突然テーブルをバン!と叩いてラーズとストロが立ち上がるので、食器がガチャンと音を立てる。両隣を交互に見たリサは「うわっ!!何、何?」2人に両方の腕を掴まれて、袖を捲られてしまった。

「リサちゃん!これ何?!」

「何って…ここの黄色くなってるのは歴史の講師に抓られたところで、青いのは算術の講師。で、手じゃないけど足の甲に湿布してるのはダンス講師にネジネジされたやつで…ここの出来立てホヤホヤは今日のマナー講師。でもね、講師がコロコロ変わるから名前も覚えられなくって。アハハ」

「アハハじゃないよ!リサちゃん!どうして言わなかったの!!」

「え?人に言う事じゃないって言われたし…出来が悪いうちは皆こうだって」

<< そんな事ないから! >>


種目、科目は幾つかあったが閉鎖的な空間ではなくリサと講師の2人きりでもない事に使用人たちは安心してしまっていた。

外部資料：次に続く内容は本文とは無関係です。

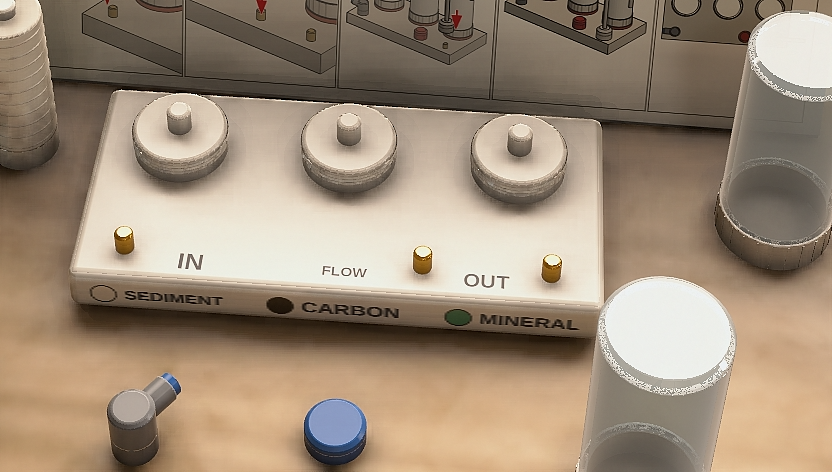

使用人も同じ部屋にいるのだが講師達はリサに近寄って来ると何かしら仕掛けて来る。しかも周囲に見られないように自分やリサの体を盾にして。

そして耳元でそっというのだ。

痛みで覚えていくのが本物の貴族だと。
そして常に表情を変えない術を会得せねばならないのだと。

抓られるのは服で隠れている部分。ダンスの講師だけはパートナーを務めながらリサの足さばきが悪いからだと足を踏みつけていた。

リサは「そんなものかな?」「踊るの下手だし仕方ない」と思い込んでいた。



「今時、叩くとか抓るとかないから!」

「そうですよ。しかもリサちゃんは侯爵夫人なんですよ?絶対あり得ません」

「そうかな?」

「そうだよ!」

「許せない!潰す!」

「ラーズ、潰すって…どういう」

「ただ潰すだけじゃない。捻り潰す!」

「ス、ストロまで、どうしたの?!」


講師に講義を受け始めてまだ10日目。
そんな日数でべた褒めされる方がおかしいので「頑張ってますよ」「今はこんなものでしょう」と講義の終わりに報告していく講師にすっかり騙されてしまっていた。